Intern Med J. 2019 Aug 19;:

Authors: Ratnayake H, Johnson D, Martensson J, Lam Q, Bellomo R

Abstract
AIM: To assess whether a laboratory based admission score can predict in hospital mortality, ICU admission, Medical Emergency Team (MET) activation or cardiac arrest in a cohort of Australian general medical patients admitted via the emergency department.
METHODS: We performed a retrospective observational study of all general medical admissions to hospital via the emergency department in 2015. Admission pathology was used to calculate a risk score. In-patient outcomes of death, ICU transfer, MET Call activation or cardiac arrest were collected from hospital records.
RESULTS: We studied 2942 admissions derived from 2521 patients, with a median age of 81 years. There were 143 in-patient deaths, 82 ICU admissions, 277 MET Calls and 14 cardiac arrest calls. The laboratory-based admission score had an area under the receiver operating characteristic curve (AUC-ROC) of 0.76 (95%CI: 0.72-0.80) for inpatient death, an AUC-ROC of 0.79 (95%CI: 0.66-0.93) for inpatient cardiac arrest, an AUC-ROC of 0.64 (95%CI:0.58-0.70) for ICU transfer and an AUC-ROC of 0.59 (95%CI:0.55-0.62) for MET Call activation.

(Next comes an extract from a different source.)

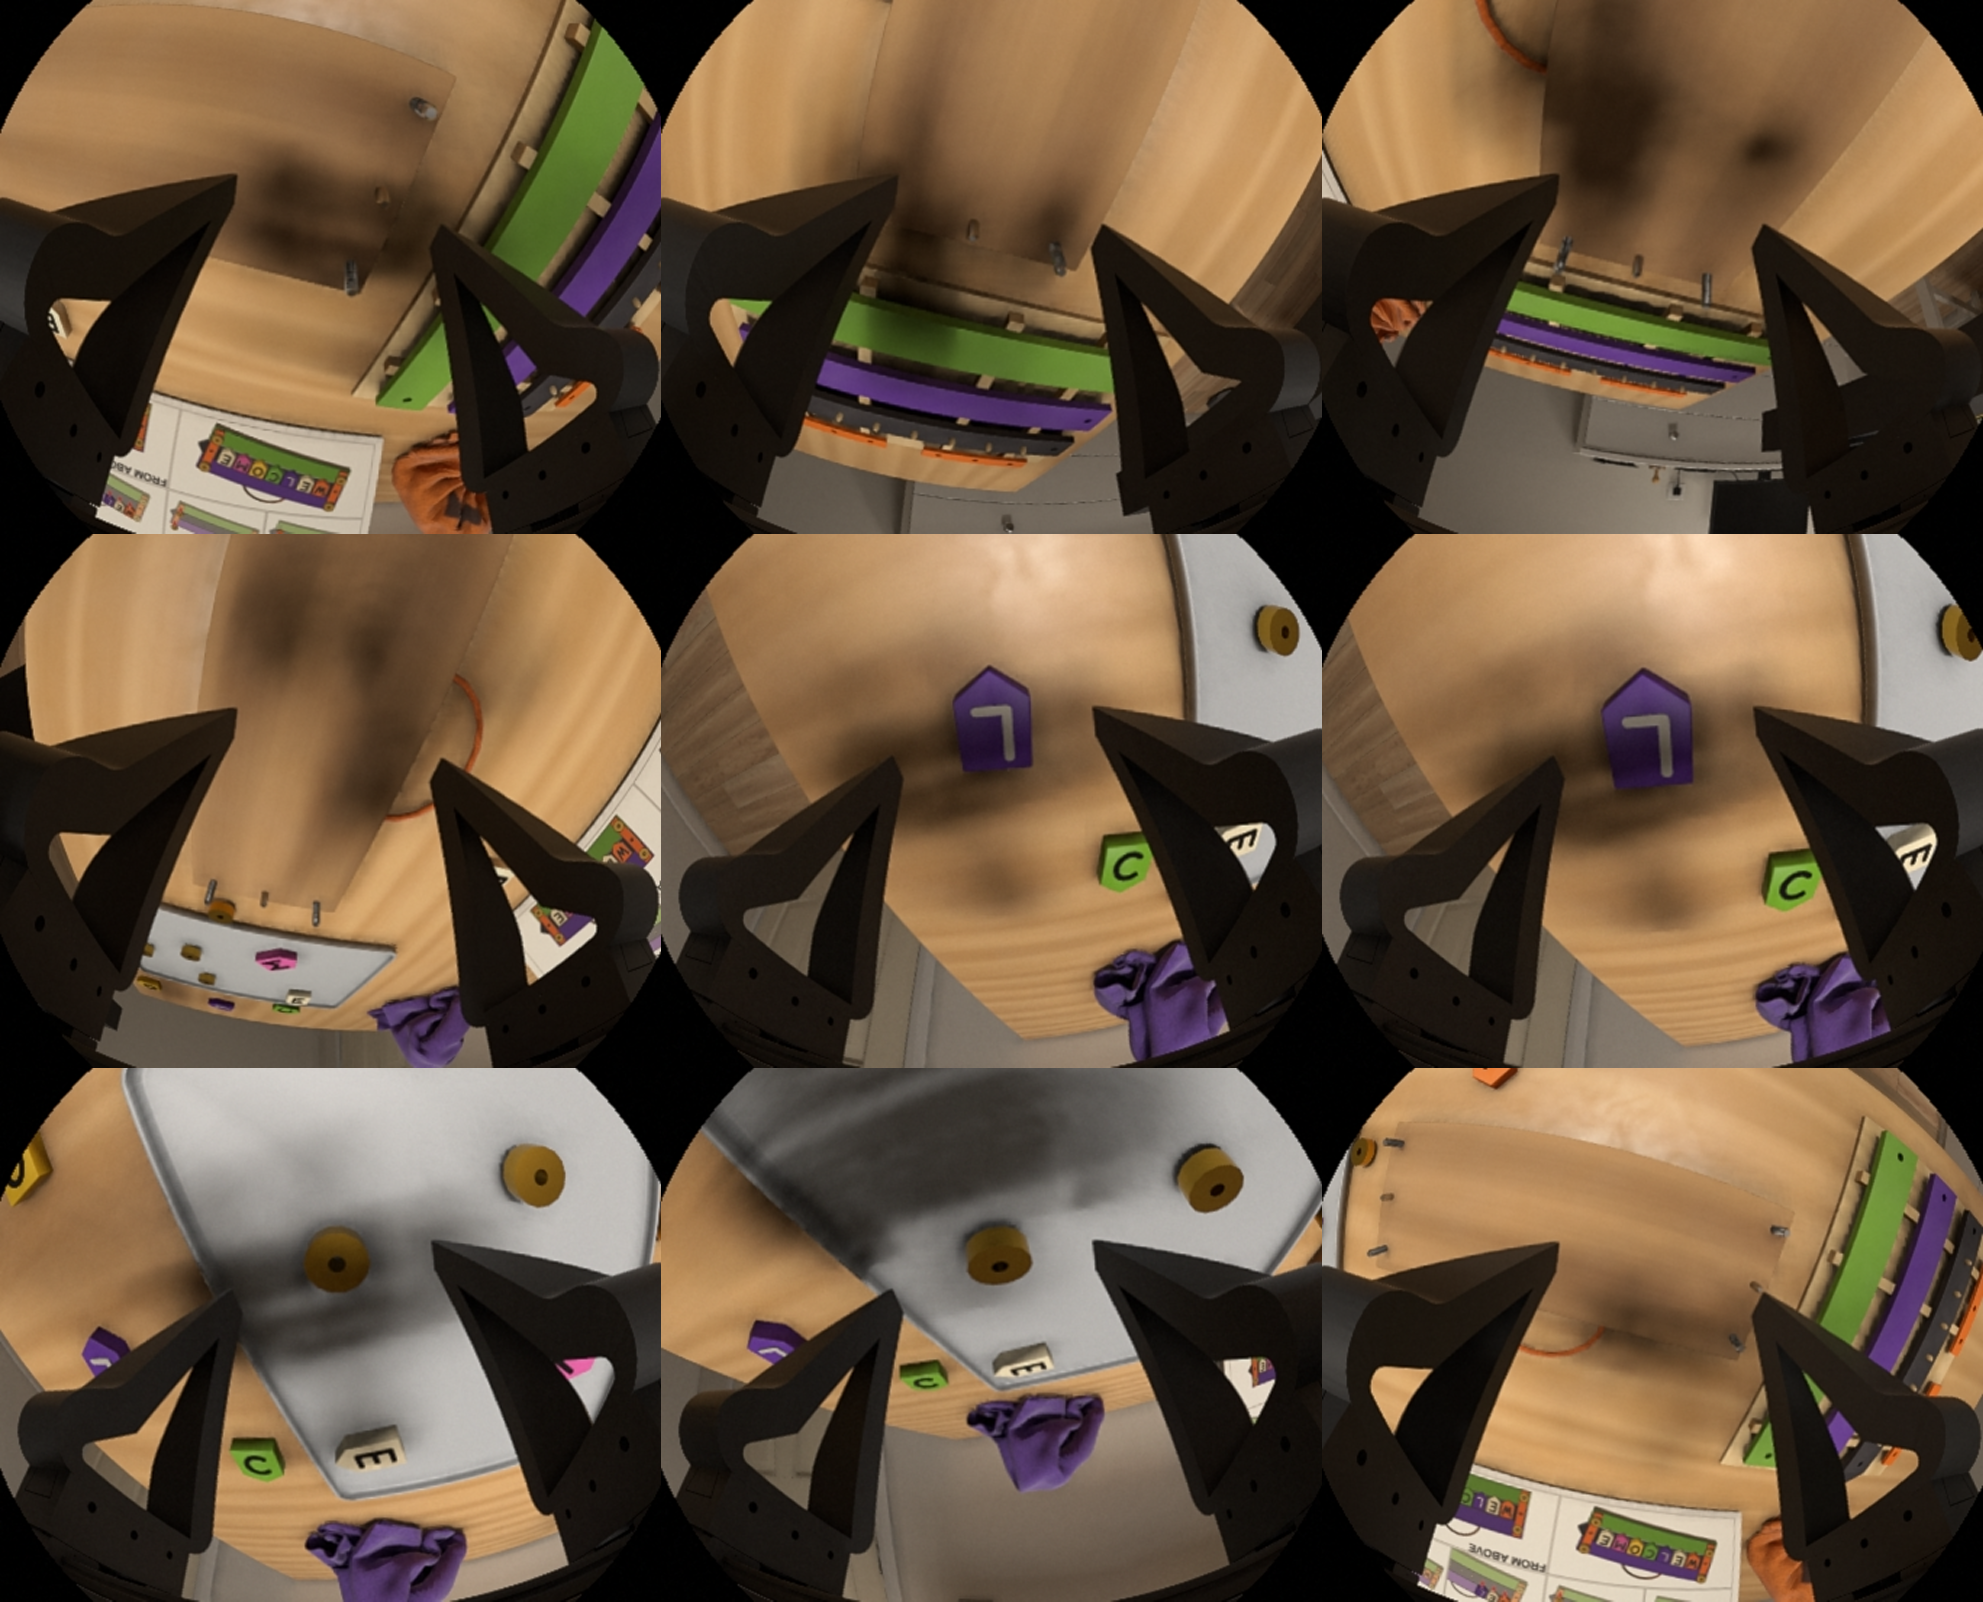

When patients aged over 75 were analysed separately, the AUC-ROC for prediction of in-patient death was 0.74 (95%CI: 0.70-0.78) and increased to 0.86 (95%CI: 0.73-0.98) for the prediction of in-patient cardiac arrest.
CONCLUSION: A simple laboratory derived score obtained at patient admission is a fair to good predictor of subsequent in-patient death or cardiac arrest in general medical patients and in the older patient cohort. Prospective interventional studies are required to ascertain the clinical utility of this admission score. This article is protected by copyright. All rights reserved.

PMID: 31424605 [PubMed - as supplied by publisher]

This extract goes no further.